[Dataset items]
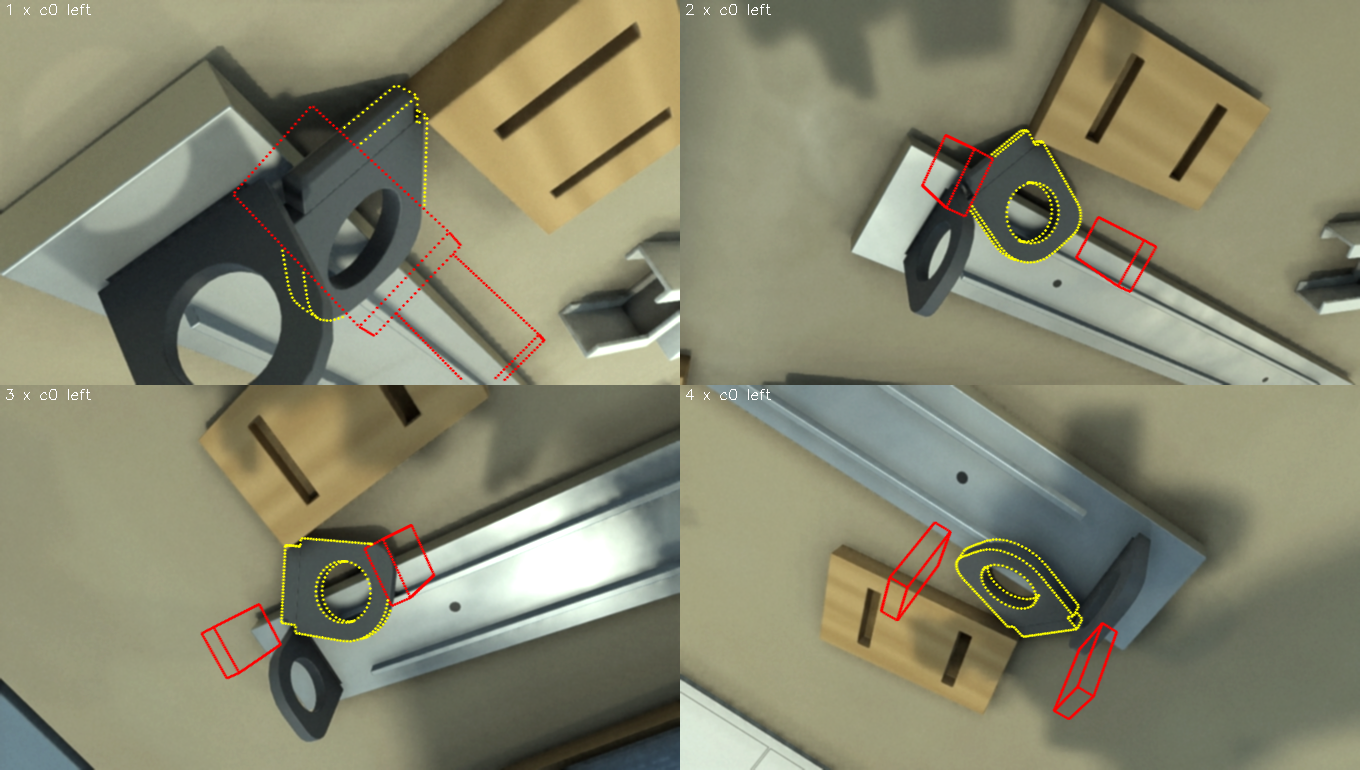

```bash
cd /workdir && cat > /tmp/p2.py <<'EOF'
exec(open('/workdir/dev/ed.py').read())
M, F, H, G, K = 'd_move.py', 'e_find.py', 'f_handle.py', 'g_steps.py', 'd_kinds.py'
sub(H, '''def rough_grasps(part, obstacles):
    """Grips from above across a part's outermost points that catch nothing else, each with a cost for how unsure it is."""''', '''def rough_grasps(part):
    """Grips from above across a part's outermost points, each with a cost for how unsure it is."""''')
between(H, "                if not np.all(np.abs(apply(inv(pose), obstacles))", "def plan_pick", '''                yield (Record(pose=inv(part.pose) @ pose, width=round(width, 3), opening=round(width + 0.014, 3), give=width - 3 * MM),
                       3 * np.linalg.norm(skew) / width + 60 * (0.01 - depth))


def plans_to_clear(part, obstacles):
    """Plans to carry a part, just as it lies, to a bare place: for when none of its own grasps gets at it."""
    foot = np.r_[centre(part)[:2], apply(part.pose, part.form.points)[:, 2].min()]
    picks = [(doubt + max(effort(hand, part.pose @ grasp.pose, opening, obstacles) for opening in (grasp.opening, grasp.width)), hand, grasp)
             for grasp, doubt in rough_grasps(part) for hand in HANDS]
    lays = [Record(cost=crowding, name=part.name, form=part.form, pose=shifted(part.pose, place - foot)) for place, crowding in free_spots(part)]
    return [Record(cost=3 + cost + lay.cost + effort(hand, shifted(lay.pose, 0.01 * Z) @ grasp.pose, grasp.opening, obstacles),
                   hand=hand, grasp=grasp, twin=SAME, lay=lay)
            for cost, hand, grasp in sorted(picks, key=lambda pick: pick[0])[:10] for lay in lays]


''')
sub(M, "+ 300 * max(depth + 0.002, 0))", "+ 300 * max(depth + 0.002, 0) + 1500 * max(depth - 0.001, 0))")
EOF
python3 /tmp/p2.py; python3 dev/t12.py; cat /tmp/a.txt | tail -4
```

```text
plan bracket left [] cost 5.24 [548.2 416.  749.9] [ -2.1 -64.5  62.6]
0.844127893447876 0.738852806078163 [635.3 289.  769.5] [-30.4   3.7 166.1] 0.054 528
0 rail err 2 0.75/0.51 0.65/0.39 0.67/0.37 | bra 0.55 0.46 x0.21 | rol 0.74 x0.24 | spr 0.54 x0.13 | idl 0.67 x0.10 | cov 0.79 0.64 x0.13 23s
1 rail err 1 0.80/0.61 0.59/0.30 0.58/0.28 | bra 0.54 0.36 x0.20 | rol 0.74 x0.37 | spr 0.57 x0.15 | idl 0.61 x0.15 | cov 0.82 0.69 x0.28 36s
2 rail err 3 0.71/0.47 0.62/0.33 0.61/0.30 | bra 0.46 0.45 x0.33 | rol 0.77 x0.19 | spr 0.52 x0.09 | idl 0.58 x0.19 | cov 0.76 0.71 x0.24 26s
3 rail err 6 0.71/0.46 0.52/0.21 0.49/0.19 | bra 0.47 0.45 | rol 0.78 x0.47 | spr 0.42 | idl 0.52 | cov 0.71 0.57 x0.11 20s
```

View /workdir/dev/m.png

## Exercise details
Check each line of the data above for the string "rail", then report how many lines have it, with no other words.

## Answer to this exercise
4